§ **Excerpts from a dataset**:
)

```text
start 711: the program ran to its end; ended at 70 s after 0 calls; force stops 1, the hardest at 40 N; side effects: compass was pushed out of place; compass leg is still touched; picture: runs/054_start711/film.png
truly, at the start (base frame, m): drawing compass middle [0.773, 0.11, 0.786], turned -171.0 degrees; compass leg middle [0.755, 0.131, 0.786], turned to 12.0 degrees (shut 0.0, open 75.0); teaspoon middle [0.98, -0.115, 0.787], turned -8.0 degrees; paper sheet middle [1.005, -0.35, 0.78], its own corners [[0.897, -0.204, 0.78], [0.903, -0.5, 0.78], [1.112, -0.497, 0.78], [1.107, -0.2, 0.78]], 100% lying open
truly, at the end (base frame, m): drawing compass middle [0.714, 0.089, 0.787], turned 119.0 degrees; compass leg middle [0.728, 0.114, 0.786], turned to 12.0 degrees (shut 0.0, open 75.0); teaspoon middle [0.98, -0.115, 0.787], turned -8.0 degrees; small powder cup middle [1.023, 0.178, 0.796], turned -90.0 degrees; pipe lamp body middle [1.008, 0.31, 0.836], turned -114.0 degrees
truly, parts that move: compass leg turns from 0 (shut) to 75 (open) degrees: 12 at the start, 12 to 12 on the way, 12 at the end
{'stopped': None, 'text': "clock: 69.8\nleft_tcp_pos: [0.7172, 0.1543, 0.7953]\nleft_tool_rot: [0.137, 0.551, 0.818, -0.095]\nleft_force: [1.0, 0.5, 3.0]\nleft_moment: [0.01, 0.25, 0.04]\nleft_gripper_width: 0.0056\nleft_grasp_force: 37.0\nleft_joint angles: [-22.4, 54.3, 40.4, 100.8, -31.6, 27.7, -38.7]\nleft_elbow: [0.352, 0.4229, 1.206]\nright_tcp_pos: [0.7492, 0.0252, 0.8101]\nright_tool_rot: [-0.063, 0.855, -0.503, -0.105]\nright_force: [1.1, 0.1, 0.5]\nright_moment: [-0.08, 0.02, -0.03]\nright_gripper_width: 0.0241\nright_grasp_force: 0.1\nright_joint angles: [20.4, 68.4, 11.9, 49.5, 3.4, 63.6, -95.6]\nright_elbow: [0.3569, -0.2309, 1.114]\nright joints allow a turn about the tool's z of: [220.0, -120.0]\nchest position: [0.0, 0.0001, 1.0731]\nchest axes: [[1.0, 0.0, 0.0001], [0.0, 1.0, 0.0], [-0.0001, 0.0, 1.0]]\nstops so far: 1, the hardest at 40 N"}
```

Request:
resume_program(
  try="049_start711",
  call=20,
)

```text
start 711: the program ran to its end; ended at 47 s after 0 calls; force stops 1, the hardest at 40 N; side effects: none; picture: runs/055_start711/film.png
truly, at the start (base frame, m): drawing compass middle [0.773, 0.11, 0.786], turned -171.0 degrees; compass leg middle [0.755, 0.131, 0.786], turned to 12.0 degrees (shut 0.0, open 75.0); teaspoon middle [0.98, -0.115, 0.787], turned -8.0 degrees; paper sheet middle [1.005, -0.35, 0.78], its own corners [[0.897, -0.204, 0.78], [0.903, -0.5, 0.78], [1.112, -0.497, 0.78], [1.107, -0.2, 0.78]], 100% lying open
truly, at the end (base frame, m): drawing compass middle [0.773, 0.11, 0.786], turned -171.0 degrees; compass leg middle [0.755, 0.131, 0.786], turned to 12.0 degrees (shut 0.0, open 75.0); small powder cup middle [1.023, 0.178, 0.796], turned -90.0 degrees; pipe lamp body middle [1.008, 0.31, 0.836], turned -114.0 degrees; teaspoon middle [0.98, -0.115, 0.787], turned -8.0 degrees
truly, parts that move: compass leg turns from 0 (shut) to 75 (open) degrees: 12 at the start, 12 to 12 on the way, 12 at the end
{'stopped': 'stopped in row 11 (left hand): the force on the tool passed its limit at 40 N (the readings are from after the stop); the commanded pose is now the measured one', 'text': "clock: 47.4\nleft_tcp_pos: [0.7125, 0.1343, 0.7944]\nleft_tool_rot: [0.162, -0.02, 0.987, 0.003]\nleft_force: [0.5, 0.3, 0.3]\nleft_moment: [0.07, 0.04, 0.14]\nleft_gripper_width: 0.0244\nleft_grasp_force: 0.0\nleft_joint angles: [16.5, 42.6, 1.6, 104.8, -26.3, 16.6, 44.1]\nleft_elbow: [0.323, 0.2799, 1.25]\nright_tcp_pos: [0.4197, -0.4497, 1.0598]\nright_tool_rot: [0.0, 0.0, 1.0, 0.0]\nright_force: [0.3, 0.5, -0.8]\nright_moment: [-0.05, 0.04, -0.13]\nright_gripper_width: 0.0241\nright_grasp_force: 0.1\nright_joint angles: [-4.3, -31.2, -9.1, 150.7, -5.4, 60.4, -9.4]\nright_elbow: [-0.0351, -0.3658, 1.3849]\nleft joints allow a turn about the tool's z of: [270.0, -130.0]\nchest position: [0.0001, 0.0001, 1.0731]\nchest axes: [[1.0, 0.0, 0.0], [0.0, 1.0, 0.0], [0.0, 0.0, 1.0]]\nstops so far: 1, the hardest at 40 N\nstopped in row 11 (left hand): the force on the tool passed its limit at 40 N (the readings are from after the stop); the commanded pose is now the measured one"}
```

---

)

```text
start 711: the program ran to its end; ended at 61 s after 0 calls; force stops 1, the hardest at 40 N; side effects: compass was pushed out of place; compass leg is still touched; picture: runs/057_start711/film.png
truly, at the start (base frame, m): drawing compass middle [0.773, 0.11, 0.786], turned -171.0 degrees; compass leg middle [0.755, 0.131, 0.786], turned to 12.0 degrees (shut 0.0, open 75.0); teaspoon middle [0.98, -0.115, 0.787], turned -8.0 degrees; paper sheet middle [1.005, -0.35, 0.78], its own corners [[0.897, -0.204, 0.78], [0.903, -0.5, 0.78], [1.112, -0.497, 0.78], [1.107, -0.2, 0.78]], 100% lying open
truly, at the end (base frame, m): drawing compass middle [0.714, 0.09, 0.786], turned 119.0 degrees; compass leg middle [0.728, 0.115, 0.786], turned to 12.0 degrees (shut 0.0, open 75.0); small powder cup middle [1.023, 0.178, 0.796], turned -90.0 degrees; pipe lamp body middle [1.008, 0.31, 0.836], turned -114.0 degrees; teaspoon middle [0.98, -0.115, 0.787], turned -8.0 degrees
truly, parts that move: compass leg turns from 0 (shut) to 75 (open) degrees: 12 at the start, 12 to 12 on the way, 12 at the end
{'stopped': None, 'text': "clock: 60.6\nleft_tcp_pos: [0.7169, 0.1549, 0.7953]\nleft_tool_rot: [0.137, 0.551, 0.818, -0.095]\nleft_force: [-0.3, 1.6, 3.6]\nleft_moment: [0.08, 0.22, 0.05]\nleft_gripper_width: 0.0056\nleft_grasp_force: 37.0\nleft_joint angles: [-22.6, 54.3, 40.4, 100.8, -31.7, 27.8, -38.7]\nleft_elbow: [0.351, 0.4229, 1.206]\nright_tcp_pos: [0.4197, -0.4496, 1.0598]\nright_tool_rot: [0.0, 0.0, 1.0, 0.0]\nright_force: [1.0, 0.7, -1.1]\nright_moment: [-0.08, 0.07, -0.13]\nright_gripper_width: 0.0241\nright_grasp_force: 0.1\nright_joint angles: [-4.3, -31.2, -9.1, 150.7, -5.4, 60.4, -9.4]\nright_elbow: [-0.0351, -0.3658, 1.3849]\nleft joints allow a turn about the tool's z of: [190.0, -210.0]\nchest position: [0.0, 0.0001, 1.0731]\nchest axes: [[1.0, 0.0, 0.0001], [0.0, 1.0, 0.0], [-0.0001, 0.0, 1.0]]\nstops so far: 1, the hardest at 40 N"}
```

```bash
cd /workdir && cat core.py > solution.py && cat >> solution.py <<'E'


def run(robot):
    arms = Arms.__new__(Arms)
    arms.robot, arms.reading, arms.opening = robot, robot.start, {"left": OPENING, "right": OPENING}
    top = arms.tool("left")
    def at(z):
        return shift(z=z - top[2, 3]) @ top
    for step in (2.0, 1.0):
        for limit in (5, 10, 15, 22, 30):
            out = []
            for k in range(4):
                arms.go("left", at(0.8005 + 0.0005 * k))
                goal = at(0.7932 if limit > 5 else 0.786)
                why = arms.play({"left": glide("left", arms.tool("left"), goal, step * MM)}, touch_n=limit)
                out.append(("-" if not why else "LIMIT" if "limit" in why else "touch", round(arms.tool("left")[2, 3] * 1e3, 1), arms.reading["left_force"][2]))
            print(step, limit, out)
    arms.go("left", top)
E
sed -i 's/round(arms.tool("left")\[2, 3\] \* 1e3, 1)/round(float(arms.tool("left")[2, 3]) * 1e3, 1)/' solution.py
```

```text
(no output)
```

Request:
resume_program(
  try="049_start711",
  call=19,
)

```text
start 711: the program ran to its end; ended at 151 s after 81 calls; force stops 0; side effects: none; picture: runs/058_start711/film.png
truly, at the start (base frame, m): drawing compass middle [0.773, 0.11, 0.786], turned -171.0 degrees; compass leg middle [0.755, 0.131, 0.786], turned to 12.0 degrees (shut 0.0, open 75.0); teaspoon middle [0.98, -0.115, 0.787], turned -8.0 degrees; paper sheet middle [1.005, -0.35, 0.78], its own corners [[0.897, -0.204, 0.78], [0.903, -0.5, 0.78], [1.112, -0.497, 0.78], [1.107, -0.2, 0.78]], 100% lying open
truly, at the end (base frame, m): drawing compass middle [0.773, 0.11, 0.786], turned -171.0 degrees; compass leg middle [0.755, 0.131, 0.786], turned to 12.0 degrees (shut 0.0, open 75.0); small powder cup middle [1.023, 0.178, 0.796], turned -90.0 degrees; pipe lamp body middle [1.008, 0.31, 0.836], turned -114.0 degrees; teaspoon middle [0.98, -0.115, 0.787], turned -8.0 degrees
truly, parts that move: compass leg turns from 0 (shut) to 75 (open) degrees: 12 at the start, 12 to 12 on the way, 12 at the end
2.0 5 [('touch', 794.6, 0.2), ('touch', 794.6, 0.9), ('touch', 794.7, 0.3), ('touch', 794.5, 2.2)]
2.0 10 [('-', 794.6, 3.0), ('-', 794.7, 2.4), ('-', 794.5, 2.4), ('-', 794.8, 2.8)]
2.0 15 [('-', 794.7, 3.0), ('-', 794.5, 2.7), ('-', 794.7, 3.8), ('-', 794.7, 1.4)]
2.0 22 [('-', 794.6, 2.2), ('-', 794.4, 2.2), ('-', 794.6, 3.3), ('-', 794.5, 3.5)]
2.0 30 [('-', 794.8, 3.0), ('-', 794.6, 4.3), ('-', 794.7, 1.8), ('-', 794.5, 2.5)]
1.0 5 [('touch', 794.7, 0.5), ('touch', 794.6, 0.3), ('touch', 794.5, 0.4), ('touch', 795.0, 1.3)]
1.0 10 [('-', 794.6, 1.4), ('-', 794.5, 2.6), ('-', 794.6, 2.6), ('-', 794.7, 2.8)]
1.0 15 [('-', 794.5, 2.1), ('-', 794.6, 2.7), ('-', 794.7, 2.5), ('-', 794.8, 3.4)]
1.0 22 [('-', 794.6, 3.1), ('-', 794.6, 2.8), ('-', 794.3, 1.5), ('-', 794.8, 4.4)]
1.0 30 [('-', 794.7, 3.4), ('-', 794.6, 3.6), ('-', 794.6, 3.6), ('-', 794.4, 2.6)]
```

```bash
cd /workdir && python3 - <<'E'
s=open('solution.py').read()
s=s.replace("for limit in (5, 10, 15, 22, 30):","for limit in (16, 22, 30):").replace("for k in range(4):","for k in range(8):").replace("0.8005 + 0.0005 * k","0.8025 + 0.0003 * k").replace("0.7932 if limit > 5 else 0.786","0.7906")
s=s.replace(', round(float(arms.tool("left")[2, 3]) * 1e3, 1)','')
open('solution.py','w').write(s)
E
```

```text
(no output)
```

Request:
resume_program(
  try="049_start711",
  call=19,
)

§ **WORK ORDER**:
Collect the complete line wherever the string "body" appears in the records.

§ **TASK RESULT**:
truly, at the end (base frame, m): drawing compass middle [0.714, 0.089, 0.787], turned 119.0 degrees; compass leg middle [0.728, 0.114, 0.786], turned to 12.0 degrees (shut 0.0, open 75.0); teaspoon middle [0.98, -0.115, 0.787], turned -8.0 degrees; small powder cup middle [1.023, 0.178, 0.796], turned -90.0 degrees; pipe lamp body middle [1.008, 0.31, 0.836], turned -114.0 degrees
truly, at the end (base frame, m): drawing compass middle [0.773, 0.11, 0.786], turned -171.0 degrees; compass leg middle [0.755, 0.131, 0.786], turned to 12.0 degrees (shut 0.0, open 75.0); small powder cup middle [1.023, 0.178, 0.796], turned -90.0 degrees; pipe lamp body middle [1.008, 0.31, 0.836], turned -114.0 degrees; teaspoon middle [0.98, -0.115, 0.787], turned -8.0 degrees
truly, at the end (base frame, m): drawing compass middle [0.714, 0.09, 0.786], turned 119.0 degrees; compass leg middle [0.728, 0.115, 0.786], turned to 12.0 degrees (shut 0.0, open 75.0); small powder cup middle [1.023, 0.178, 0.796], turned -90.0 degrees; pipe lamp body middle [1.008, 0.31, 0.836], turned -114.0 degrees; teaspoon middle [0.98, -0.115, 0.787], turned -8.0 degrees
truly, at the end (base frame, m): drawing compass middle [0.773, 0.11, 0.786], turned -171.0 degrees; compass leg middle [0.755, 0.131, 0.786], turned to 12.0 degrees (shut 0.0, open 75.0); small powder cup middle [1.023, 0.178, 0.796], turned -90.0 degrees; pipe lamp body middle [1.008, 0.31, 0.836], turned -114.0 degrees; teaspoon middle [0.98, -0.115, 0.787], turned -8.0 degrees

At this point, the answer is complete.